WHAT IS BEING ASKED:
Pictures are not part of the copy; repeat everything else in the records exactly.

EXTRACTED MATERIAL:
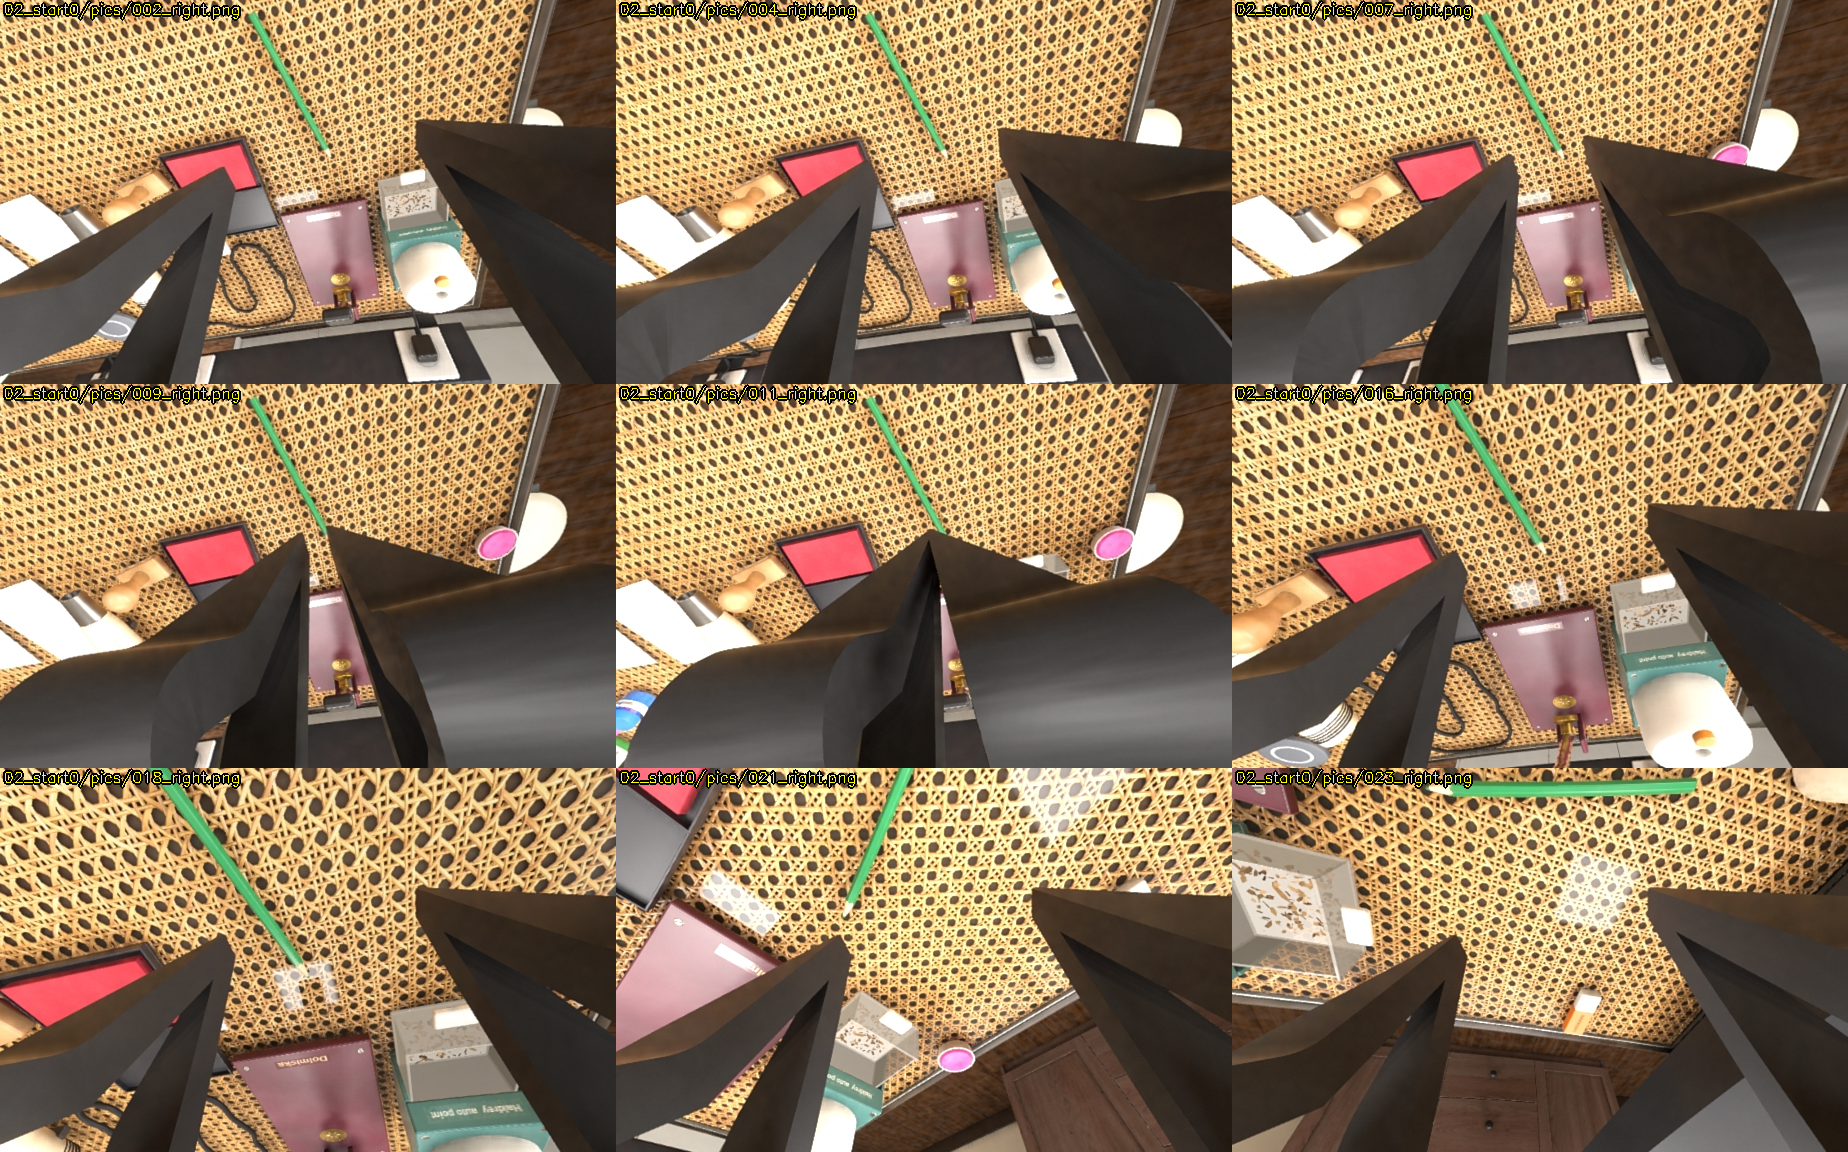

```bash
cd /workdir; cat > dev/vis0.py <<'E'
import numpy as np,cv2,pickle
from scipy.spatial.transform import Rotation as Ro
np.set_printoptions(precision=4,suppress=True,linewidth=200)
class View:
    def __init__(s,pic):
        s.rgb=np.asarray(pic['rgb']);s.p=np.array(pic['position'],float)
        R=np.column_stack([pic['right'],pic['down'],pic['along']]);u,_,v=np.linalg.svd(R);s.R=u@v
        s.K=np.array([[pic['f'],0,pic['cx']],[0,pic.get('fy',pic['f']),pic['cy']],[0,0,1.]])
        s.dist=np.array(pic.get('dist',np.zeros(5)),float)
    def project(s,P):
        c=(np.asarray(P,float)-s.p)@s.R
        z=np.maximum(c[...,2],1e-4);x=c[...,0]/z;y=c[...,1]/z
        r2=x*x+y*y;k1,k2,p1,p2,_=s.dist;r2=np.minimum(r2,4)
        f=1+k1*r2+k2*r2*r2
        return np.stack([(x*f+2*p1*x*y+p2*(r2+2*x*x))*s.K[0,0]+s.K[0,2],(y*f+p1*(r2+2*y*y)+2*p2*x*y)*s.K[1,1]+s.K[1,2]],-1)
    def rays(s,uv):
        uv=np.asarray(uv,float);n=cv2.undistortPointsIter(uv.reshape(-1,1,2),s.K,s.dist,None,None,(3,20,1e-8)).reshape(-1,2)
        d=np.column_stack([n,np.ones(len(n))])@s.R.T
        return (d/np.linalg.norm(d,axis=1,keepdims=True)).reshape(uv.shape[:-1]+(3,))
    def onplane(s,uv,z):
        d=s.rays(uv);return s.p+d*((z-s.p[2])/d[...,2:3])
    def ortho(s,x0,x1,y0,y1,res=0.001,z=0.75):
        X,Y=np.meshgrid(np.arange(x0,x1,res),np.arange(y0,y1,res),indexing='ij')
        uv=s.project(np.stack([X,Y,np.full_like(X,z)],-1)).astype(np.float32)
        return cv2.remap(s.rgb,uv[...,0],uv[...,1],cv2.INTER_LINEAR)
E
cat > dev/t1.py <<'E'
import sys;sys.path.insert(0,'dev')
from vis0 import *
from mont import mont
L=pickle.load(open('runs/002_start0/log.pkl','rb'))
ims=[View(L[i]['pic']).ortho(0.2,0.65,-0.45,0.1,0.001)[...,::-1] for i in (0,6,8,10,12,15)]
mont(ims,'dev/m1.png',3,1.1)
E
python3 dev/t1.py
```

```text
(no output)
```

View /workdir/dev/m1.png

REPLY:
```bash
cd /workdir; cat > dev/vis0.py <<'E'
import numpy as np,cv2,pickle
from scipy.spatial.transform import Rotation as Ro
np.set_printoptions(precision=4,suppress=True,linewidth=200)
class View:
    def __init__(s,pic):
        s.rgb=np.asarray(pic['rgb']);s.p=np.array(pic['position'],float)
        R=np.column_stack([pic['right'],pic['down'],pic['along']]);u,_,v=np.linalg.svd(R);s.R=u@v
        s.K=np.array([[pic['f'],0,pic['cx']],[0,pic.get('fy',pic['f']),pic['cy']],[0,0,1.]])
        s.dist=np.array(pic.get('dist',np.zeros(5)),float)
    def project(s,P):
        c=(np.asarray(P,float)-s.p)@s.R
        z=np.maximum(c[...,2],1e-4);x=c[...,0]/z;y=c[...,1]/z
        r2=x*x+y*y;k1,k2,p1,p2,_=s.dist;r2=np.minimum(r2,4)
        f=1+k1*r2+k2*r2*r2
        return np.stack([(x*f+2*p1*x*y+p2*(r2+2*x*x))*s.K[0,0]+s.K[0,2],(y*f+p1*(r2+2*y*y)+2*p2*x*y)*s.K[1,1]+s.K[1,2]],-1)
    def rays(s,uv):
        uv=np.asarray(uv,float);n=cv2.undistortPointsIter(uv.reshape(-1,1,2),s.K,s.dist,None,None,(3,20,1e-8)).reshape(-1,2)
        d=np.column_stack([n,np.ones(len(n))])@s.R.T
        return (d/np.linalg.norm(d,axis=1,keepdims=True)).reshape(uv.shape[:-1]+(3,))
    def onplane(s,uv,z):
        d=s.rays(uv);return s.p+d*((z-s.p[2])/d[...,2:3])
    def ortho(s,x0,x1,y0,y1,res=0.001,z=0.75):
        X,Y=np.meshgrid(np.arange(x0,x1,res),np.arange(y0,y1,res),indexing='ij')
        uv=s.project(np.stack([X,Y,np.full_like(X,z)],-1)).astype(np.float32)
        return cv2.remap(s.rgb,uv[...,0],uv[...,1],cv2.INTER_LINEAR)
E
cat > dev/t1.py <<'E'
import sys;sys.path.insert(0,'dev')
from vis0 import *
from mont import mont
L=pickle.load(open('runs/002_start0/log.pkl','rb'))
ims=[View(L[i]['pic']).ortho(0.2,0.65,-0.45,0.1,0.001)[...,::-1] for i in (0,6,8,10,12,15)]
mont(ims,'dev/m1.png',3,1.1)
E
python3 dev/t1.py
```

```text
(no output)
```

View /workdir/dev/m1.png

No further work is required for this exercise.